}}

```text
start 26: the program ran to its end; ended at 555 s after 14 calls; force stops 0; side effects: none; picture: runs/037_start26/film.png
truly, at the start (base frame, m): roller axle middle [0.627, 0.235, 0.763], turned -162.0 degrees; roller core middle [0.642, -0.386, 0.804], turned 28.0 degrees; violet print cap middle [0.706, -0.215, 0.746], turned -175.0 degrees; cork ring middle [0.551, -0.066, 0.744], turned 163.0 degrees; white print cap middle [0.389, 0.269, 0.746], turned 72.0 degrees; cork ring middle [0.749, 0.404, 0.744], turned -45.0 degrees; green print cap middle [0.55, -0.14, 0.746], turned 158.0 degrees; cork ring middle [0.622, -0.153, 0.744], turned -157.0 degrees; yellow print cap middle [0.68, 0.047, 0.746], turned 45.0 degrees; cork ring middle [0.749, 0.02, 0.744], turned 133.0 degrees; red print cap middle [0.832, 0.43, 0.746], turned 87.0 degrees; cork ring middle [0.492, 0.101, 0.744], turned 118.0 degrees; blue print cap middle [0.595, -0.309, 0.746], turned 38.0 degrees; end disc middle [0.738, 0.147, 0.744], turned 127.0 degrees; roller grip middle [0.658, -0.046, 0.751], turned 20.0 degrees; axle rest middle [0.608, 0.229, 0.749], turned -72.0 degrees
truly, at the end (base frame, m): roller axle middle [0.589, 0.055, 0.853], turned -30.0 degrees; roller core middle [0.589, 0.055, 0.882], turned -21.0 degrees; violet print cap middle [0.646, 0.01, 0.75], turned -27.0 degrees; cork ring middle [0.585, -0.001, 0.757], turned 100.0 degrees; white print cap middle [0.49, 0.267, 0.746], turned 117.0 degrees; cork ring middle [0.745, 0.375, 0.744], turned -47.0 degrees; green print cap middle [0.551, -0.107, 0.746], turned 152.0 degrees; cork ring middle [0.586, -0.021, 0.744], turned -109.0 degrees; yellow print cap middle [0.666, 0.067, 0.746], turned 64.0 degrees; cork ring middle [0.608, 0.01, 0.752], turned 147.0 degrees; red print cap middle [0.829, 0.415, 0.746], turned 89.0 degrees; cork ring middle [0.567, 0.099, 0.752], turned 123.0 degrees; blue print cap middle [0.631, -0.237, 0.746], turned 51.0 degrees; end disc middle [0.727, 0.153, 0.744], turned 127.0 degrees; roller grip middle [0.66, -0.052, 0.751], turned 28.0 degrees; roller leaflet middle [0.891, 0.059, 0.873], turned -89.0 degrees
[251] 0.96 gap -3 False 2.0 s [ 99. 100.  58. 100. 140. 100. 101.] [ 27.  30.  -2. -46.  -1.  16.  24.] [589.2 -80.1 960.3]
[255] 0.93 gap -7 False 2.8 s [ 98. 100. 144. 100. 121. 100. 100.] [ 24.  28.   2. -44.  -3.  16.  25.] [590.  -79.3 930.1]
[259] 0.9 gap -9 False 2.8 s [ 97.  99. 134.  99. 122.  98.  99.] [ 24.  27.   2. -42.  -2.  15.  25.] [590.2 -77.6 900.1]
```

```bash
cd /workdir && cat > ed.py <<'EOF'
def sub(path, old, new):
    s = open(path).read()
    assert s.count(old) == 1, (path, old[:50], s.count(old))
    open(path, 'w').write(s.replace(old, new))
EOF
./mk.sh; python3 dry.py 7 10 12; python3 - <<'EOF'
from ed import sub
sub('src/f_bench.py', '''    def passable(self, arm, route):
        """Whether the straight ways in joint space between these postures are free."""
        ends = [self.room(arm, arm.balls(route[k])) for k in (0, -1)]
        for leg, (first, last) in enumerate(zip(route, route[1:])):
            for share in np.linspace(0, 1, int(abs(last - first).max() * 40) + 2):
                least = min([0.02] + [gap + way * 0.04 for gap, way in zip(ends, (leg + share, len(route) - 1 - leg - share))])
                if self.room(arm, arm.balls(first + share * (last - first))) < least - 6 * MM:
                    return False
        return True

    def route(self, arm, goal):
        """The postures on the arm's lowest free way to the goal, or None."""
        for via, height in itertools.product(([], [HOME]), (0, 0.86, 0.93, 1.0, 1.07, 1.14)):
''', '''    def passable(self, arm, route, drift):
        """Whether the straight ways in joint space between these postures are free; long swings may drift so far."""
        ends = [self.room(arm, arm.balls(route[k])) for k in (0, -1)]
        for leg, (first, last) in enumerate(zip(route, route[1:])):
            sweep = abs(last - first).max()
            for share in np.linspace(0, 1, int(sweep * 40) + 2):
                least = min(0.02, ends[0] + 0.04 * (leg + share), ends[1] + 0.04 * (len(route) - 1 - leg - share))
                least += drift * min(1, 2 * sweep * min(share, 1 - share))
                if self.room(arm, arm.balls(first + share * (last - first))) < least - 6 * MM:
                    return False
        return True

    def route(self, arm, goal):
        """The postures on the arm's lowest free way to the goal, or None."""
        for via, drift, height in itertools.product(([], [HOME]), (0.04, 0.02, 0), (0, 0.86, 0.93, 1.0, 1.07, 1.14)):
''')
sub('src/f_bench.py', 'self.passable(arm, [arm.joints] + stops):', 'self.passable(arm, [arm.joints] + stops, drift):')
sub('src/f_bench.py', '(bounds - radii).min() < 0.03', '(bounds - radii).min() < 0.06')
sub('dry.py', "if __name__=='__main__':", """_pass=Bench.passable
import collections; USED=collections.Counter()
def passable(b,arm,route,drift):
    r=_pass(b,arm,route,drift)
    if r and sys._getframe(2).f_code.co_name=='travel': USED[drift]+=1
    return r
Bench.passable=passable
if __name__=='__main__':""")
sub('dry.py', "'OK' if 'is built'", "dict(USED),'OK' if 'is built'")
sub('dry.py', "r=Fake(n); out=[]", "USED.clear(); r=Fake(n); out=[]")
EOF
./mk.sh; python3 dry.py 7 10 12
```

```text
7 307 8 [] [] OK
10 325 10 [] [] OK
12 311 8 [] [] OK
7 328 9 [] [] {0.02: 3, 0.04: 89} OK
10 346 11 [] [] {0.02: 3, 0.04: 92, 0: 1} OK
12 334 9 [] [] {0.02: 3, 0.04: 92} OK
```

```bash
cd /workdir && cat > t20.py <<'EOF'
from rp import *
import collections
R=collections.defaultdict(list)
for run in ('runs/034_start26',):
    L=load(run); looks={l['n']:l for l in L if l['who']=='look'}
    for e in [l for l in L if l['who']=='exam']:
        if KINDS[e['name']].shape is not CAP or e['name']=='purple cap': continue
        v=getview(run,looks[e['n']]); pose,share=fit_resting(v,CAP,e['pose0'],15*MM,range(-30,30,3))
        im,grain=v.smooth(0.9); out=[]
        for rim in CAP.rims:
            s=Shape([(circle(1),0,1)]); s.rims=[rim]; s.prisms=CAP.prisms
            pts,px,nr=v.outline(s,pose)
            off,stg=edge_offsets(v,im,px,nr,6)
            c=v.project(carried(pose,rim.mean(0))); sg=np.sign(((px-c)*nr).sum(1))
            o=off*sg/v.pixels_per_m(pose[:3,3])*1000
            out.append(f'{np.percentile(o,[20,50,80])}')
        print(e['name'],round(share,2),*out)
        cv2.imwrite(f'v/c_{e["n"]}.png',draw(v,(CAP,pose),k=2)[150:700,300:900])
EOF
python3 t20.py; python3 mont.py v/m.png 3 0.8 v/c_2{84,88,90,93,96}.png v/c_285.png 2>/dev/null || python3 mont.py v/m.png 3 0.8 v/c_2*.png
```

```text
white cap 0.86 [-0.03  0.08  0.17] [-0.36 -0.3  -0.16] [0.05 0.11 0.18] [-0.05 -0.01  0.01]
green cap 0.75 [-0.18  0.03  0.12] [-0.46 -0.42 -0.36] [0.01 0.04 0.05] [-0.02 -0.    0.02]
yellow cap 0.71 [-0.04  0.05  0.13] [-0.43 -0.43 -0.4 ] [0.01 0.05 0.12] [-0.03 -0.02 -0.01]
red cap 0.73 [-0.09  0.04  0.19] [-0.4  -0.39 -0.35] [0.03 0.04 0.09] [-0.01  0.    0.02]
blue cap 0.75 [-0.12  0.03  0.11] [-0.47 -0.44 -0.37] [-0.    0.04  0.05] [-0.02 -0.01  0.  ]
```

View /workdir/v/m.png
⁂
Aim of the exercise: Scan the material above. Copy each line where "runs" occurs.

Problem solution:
start 26: the program ran to its end; ended at 555 s after 14 calls; force stops 0; side effects: none; picture: runs/037_start26/film.png
for run in ('runs/034_start26',):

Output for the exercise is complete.